Market interest in Trillium stocks rapidly rose after Pfizer announced a US$ 25-million equity investment in the company (including US$ 150 million in cash) in September. Pfizer’s Senior Vice-President Dr. Jeff Settleman will also join Trillium’s Scientific Advisory Board (SAB) as a part of this deal. The company also recently shared positive updates from dose escalation studies of its key clinical programs – TTI-621 and TTI-622.

Trillium stocks have surged by over 68 per cent in one month and advanced by over 79 per cent in three months. The company’s current market valuation is C$ 1.5 billion. Trillium hasn’t distributed any dividends so far. In its second quarter 2020 results, the immuno-oncology company announced a net loss of US$ 122.5 million for the six months ending June 30, 2020.

Last week, the company announced the public offering of 10,000,000 common shares priced at US$ 13 per share, expecting to raise around US$ 130 million. To consolidate its position, Trillium restructured the organization, slashing staff strength by 40 per cent and reducing cash burn.

Andlauer Healthcare Group Inc. (TSX: AND)

AND Stock Price (Current): C$ 44.44

Next on our healthcare stock list is Andlauer, a third-party logistics and specialized transportation solution provider for the healthcare sector. The demand for the company’s services have risen in the current COVID circumstances, leading to a 121+ per cent surge in its stock prices year-to-date (YTD).

Andlauer went public in December 2019 with an IPO issue price of C$ 15. Since then, AND stocks have yielded 196 per cent returns. In the last three months, the company’s stocks rose by nearly 37 per cent. The scrips further advanced by 11 per cent in a month.

Andlauer Healthcare stocks not only feature on list of top healthcare companies outperforming its peers on the TSX, it is also the ‘Top Price Performer’ on the stock exchange. The company’s current market capitalization is C$ 555 million and its price-to-earnings ratio is 56.5.

In its second financial quarter 2020, the company’s revenue stood at C$ 70.3 million, down 1.3 per cent year-over-year. Operating income also decreased 2.8 per cent YoY to C$ 11.1 million. EBITDA went up 1.2 per cent YoY to C$ 18.0 million.

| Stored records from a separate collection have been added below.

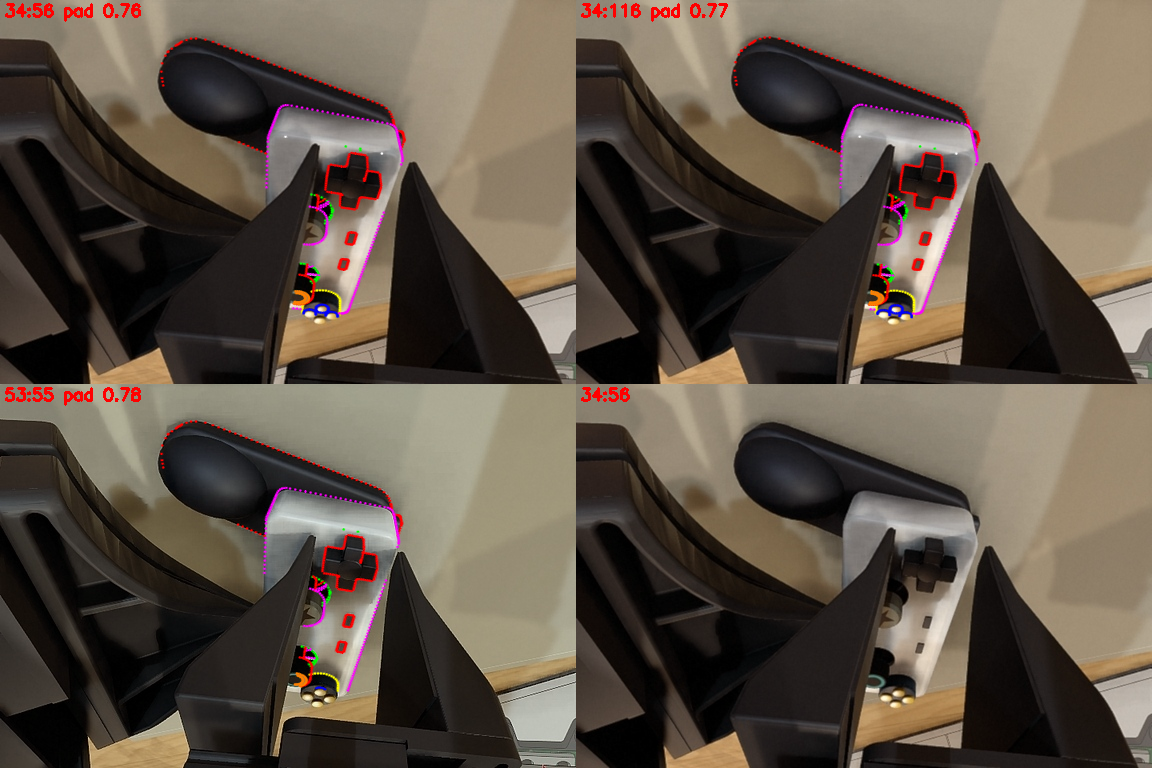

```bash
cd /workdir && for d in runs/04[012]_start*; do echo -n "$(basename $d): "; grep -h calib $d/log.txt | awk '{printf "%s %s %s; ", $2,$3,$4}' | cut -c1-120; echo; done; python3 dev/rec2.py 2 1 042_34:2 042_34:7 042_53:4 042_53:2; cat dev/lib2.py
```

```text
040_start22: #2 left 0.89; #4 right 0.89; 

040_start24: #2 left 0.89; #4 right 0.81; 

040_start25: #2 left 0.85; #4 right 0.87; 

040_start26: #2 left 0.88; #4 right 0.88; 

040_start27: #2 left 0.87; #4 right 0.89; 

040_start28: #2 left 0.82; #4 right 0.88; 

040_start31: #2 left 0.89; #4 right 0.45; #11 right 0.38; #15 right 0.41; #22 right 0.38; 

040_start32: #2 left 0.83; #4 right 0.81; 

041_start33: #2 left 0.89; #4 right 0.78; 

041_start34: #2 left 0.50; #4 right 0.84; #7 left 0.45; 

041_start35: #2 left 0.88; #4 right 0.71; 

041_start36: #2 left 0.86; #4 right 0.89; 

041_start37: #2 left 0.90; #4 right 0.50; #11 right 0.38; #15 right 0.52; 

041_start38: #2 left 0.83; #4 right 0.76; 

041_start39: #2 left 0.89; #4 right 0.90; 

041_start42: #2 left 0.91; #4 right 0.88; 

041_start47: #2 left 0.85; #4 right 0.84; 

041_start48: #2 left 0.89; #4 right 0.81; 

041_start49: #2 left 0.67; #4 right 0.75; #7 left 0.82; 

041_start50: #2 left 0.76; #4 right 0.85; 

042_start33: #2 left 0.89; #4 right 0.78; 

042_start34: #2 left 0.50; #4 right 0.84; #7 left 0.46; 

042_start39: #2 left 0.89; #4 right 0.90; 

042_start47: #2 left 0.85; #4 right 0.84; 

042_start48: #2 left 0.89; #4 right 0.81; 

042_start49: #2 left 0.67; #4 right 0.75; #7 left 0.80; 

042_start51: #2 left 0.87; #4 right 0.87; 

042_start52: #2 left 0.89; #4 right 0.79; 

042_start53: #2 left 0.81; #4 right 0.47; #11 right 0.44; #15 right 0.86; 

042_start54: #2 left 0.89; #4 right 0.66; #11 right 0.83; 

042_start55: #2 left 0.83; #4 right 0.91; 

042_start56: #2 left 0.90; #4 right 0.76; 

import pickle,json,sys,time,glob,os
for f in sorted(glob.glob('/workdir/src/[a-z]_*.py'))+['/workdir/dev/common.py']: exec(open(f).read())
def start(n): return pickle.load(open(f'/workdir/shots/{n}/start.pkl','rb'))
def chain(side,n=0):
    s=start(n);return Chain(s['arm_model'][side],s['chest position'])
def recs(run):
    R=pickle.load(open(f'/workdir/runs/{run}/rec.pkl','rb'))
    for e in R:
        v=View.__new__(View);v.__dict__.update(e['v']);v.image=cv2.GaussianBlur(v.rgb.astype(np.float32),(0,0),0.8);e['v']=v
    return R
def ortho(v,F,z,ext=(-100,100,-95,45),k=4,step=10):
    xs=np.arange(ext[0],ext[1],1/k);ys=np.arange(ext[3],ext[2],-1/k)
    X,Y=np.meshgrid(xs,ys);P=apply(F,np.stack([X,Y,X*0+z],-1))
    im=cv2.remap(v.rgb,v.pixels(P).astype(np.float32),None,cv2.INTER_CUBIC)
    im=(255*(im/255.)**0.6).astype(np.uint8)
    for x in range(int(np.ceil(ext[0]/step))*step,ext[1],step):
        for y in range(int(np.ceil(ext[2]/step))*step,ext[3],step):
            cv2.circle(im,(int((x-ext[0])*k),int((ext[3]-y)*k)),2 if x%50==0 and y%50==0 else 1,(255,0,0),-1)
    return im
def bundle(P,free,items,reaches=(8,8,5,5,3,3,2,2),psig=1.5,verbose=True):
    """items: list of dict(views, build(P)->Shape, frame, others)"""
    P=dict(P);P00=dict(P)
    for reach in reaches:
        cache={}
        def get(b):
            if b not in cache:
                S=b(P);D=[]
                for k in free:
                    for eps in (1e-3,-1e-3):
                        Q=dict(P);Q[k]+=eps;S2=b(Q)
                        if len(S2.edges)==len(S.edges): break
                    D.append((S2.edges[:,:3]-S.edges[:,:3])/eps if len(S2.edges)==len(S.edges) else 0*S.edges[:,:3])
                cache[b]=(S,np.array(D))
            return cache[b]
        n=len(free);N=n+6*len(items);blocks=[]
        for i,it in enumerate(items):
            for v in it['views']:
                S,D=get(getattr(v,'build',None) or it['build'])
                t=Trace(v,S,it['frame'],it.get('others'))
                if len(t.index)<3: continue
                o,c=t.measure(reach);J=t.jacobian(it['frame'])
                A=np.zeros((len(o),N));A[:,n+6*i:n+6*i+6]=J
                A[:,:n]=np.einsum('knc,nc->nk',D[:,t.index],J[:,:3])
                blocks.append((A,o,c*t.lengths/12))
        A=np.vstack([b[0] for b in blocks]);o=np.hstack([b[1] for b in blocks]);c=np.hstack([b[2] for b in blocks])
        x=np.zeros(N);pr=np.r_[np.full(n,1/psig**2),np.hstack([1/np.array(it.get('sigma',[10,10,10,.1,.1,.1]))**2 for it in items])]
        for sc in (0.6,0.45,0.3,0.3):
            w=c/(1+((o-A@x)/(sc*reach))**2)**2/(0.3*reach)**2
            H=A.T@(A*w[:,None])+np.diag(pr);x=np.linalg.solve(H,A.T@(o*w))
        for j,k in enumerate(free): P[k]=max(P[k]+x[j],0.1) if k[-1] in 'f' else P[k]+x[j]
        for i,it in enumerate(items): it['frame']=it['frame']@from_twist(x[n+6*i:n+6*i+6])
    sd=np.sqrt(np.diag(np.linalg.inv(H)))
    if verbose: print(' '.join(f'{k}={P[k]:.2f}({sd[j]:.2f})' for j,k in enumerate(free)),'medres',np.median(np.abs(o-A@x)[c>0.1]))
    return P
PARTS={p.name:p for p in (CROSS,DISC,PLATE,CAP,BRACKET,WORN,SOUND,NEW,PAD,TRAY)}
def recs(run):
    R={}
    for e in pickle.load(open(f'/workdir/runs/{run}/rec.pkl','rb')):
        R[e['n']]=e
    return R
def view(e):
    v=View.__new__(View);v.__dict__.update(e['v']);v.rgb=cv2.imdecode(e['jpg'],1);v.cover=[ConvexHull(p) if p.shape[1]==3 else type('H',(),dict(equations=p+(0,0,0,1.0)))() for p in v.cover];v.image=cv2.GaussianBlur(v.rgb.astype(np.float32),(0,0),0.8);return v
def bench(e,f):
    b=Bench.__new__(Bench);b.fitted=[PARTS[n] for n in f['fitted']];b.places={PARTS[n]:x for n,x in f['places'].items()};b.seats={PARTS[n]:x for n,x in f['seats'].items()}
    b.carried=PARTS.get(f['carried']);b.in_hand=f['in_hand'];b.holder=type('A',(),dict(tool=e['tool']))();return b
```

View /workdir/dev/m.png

It distributed C$ 0.05 quarterly cash dividend and has a current yield of 0.45 per cent.

This health care supply chain management company offers a range of a customized logistics, packaging and specialized transportation solutions while focusing on temperature control, regulatory compliance, quality assurance and high security. It attains a coast-to-coast delivery via ground and air transport and has 29 leased facilities across Canada and five third-party cross-docks. Its clientele and market include pharmaceuticals, nutraceuticals, health and beauty accessories, medical devices, consumer healthcare and animal health.

WELL Health Technologies Corp. (TSX: WELL)

WELL Stock Price (Current): C$ 6.50

Vancouver-based WELL Health Technologies has been in the news for its ambitious expansion plans and growing stock prices. An omni-channel health care and services provider, WELL focuses on providing direct health care services via online, telephone and physical channels. It also has an Electronic Medical Records (EMR) business that has been picking pace and has expanded to 2,000 clinics. The company has 21 medical clinics and is a majority owner of SleepWorks Medical.

In two months, the company’s market valuation has increased from C$ 410 million to C$ 851 million. WELL stocks have risen by a massive 316+ per cent YTD. The shares have advanced by 136 per cent in the last three months and 34 per cent in a month. Its current price-to-book ratio is 16.25 while price-to-cash flow ratio is 28.1.

In its second quarter 2020 results, the company’s revenues grew 43 per cent YoY to C$ 10.5 million and gross profit went up 88 per cent YoY to C$ 4.2 million. The pandemic has also accelerated WELL's telehealth business in the latest quarter. It ended the quarter with C$ in cash and cash equivalents as at C$ 24.5 million.